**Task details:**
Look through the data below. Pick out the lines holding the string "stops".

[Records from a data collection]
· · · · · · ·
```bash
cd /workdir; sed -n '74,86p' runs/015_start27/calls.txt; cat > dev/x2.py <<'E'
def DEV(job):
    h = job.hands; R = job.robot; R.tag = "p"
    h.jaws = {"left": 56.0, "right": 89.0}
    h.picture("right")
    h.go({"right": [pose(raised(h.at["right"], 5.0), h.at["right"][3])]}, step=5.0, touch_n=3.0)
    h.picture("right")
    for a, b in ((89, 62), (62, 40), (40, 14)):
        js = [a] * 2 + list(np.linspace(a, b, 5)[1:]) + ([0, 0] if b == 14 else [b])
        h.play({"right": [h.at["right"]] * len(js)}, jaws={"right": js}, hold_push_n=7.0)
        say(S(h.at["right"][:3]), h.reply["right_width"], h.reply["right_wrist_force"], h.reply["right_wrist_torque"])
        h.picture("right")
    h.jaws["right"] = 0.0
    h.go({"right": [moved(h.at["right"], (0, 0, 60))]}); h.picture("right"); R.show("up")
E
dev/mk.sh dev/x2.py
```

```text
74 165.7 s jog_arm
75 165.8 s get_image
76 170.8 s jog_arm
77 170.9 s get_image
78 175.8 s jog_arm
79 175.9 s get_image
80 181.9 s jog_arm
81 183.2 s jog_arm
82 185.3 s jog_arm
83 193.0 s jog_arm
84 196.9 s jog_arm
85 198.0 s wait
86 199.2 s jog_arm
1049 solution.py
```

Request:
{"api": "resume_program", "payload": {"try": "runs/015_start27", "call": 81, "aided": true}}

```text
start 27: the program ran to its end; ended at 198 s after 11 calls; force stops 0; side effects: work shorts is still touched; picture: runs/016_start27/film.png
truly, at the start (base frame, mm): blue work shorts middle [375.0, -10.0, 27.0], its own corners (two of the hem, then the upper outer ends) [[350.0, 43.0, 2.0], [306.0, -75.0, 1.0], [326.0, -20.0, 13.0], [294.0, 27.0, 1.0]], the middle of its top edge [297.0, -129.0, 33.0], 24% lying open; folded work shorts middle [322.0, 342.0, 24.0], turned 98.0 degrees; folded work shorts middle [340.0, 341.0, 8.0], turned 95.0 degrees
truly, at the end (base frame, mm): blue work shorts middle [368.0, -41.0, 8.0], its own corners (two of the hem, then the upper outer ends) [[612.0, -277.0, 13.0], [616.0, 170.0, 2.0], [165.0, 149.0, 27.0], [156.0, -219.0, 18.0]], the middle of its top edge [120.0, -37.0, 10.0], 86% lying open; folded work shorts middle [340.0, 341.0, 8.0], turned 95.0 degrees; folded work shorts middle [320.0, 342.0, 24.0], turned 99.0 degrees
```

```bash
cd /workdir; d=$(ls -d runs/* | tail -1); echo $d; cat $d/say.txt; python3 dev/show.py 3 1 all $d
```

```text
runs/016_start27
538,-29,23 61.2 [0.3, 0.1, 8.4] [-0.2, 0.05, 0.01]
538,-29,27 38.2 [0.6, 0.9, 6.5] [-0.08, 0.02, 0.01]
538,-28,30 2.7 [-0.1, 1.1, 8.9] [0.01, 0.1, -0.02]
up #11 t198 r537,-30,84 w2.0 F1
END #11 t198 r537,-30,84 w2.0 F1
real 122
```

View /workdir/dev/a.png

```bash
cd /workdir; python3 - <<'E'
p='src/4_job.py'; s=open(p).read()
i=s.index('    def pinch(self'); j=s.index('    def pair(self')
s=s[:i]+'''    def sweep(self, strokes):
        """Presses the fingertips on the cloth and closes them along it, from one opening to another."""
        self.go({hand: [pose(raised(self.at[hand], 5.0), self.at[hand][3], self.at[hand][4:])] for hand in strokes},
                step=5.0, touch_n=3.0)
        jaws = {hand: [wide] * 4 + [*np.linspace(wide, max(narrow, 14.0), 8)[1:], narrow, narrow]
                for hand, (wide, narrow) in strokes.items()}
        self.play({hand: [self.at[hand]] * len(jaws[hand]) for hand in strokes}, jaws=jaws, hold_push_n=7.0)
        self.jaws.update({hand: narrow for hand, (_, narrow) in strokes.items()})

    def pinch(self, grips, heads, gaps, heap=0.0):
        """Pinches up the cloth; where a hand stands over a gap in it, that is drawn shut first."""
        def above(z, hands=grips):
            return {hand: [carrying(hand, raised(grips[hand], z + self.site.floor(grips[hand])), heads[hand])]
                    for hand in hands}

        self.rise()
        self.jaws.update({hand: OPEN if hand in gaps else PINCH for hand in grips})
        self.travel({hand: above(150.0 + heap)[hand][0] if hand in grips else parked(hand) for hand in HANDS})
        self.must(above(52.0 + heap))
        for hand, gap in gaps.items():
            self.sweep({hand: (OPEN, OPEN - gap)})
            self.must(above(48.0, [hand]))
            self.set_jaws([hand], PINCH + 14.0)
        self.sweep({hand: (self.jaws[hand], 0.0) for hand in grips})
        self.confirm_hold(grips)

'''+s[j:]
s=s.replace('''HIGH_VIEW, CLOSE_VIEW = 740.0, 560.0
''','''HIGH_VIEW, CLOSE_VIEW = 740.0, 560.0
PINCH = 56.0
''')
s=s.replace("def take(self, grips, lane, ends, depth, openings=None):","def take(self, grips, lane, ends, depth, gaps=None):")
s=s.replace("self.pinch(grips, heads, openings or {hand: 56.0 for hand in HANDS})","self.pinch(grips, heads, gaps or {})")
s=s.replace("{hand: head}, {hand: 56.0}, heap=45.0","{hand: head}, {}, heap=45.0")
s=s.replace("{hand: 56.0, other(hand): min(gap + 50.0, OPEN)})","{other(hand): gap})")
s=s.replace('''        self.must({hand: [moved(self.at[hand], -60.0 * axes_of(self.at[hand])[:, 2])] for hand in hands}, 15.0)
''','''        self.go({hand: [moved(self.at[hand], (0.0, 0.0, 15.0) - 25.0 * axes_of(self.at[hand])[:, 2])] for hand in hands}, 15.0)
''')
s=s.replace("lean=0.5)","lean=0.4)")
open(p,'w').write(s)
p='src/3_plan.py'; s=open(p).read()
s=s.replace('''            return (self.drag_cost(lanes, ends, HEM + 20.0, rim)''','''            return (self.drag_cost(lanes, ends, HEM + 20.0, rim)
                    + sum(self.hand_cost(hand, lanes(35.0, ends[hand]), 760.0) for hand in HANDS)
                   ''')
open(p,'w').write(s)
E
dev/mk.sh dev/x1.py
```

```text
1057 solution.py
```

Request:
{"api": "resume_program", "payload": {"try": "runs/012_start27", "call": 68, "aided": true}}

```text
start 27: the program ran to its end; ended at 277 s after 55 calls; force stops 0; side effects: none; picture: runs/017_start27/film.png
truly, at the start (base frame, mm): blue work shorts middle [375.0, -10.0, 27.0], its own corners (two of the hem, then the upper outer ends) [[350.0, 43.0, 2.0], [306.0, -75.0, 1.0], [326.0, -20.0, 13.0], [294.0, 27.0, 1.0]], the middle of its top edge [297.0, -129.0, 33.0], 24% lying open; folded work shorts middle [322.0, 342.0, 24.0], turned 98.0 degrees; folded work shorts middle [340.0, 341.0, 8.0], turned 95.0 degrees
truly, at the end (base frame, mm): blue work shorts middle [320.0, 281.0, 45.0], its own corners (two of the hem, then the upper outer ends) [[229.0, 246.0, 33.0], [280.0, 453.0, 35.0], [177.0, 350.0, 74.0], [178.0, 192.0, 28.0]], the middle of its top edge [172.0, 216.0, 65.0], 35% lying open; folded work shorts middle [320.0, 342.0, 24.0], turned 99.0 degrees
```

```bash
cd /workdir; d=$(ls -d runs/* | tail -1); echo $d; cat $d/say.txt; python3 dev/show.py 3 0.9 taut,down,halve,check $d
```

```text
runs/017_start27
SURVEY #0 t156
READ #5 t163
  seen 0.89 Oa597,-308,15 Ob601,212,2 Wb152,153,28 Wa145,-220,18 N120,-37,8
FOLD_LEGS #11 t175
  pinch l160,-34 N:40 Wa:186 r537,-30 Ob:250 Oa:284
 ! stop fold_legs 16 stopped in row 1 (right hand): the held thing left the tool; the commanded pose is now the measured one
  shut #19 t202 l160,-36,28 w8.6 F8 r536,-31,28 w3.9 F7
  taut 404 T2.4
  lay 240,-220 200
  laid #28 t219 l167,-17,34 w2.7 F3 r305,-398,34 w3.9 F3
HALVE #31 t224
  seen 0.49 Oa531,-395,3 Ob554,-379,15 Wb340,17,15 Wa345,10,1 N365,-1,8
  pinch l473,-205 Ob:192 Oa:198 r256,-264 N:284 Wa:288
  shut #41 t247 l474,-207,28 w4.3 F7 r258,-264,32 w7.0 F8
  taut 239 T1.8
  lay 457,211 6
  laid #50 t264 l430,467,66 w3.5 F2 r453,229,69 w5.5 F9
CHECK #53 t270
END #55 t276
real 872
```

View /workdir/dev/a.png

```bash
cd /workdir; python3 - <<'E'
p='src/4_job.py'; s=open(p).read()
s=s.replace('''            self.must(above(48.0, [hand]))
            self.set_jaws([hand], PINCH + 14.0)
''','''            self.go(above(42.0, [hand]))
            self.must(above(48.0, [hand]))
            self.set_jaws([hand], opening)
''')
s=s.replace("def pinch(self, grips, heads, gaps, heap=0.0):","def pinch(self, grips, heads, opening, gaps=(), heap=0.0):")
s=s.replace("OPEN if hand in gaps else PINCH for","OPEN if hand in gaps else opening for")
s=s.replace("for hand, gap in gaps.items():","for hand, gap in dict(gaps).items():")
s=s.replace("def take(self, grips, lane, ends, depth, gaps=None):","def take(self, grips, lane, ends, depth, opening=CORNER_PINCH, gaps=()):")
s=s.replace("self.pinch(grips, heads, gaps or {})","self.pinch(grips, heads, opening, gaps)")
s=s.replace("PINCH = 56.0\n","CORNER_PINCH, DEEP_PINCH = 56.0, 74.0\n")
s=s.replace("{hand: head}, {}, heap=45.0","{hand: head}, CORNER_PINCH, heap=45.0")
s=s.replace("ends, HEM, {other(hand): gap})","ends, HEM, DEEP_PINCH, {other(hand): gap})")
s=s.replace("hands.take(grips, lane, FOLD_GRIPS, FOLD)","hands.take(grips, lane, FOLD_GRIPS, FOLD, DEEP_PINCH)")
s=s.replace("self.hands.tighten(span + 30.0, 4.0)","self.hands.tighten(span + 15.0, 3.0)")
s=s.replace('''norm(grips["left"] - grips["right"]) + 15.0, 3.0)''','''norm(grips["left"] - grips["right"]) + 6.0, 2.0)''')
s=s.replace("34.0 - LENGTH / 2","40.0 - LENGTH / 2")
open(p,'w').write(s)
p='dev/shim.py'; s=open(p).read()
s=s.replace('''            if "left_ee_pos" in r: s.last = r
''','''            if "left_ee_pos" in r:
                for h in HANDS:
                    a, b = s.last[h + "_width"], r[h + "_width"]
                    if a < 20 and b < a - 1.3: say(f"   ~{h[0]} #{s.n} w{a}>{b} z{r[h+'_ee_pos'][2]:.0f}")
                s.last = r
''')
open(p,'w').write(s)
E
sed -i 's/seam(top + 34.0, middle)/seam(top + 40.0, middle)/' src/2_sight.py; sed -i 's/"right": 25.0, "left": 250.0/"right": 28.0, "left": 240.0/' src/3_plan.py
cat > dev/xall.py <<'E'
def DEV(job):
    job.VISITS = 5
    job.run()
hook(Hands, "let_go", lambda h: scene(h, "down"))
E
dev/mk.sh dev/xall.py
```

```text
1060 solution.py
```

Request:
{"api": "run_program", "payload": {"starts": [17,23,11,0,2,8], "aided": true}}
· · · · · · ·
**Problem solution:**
start 27: the program ran to its end; ended at 198 s after 11 calls; force stops 0; side effects: work shorts is still touched; picture: runs/016_start27/film.png
start 27: the program ran to its end; ended at 277 s after 55 calls; force stops 0; side effects: none; picture: runs/017_start27/film.png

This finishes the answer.